In people with inherited connective tissue disease, genetics are the main cause. For autoimmune connective tissue disease, a family history of autoimmune disorders is also a risk factor.

Additionally, scientists have linked the following factors to a higher risk of autoimmune connective tissue disease:

  • female sex
  • cigarette smoking
  • other preexisting autoimmune disorders
  • exposure to certain chemicals
  • certain medications
  • obesity

There is no cure for connective tissue disease, but treatments can help people manage symptoms, prevent complications, and improve quality of life.

People can take proactive steps to look after their health by:

  • scheduling regular checkups with a doctor
  • going to screenings to monitor for signs of complications
  • setting up deliveries for prescription medications so they do not run out

People living with connective tissue disease may also benefit from:

  • eating a healthy, balanced diet
  • maintaining a moderate weight
  • getting regular exercise
  • making time for relaxation and looking for ways to reduce stress
  • avoiding or quitting smoking
  • protecting their hands and feet from the cold

People with some connective tissue diseases may need to avoid certain activities in order to prevent damage to fragile skin or hypermobile joints. For example, playing competitive sports may increase the risk of joint dislocations. A doctor can advise each person on the best types and intensity of exercise for their specific condition.

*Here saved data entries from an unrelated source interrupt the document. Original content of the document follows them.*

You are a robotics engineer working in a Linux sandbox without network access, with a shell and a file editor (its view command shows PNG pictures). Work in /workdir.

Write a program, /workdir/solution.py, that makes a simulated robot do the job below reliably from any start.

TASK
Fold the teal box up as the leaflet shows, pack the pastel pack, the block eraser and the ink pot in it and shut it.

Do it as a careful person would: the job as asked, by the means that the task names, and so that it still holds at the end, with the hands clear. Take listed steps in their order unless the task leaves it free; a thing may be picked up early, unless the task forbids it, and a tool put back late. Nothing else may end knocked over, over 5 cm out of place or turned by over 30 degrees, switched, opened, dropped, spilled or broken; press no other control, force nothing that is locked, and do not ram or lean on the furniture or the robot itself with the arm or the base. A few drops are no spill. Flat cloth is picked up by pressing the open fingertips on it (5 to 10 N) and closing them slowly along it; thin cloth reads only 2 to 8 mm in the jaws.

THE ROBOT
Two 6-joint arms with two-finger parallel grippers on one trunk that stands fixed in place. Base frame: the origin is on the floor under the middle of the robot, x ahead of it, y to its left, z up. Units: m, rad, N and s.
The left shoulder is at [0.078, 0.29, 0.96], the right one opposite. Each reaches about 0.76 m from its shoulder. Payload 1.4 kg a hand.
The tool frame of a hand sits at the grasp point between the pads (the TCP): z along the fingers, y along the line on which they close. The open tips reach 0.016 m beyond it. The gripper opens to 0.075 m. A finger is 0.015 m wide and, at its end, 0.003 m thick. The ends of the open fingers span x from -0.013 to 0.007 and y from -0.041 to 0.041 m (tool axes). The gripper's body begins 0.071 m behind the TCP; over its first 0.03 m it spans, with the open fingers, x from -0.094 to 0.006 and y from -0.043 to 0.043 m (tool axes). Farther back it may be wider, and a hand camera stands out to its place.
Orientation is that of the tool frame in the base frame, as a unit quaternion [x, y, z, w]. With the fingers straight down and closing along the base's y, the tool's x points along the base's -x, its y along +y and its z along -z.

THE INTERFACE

Chronic illness can be challenging to manage and can affect mental health. If a person feels persistently anxious or low, they should seek support and mental health treatment to help them cope. A doctor or therapist can help with this.

Connective tissue diseases are a group of conditions that affect the connective tissue in the body. Connective tissue provides support and structure to organs, muscles, blood vessels, skin, and bones.

Inherited connective tissue diseases, which occur as a result of genetic changes, include conditions such as Marfan syndrome and EDS. Autoimmune connective tissue diseases, which occur when the immune system attacks healthy cells and tissues, include RA and scleroderma.

There are many more types of connective tissue disease. If a person is concerned that they may have one, they should consult a doctor for a diagnosis. The earlier a person receives a diagnosis, the sooner they can get treatment that may help improve their quality of life.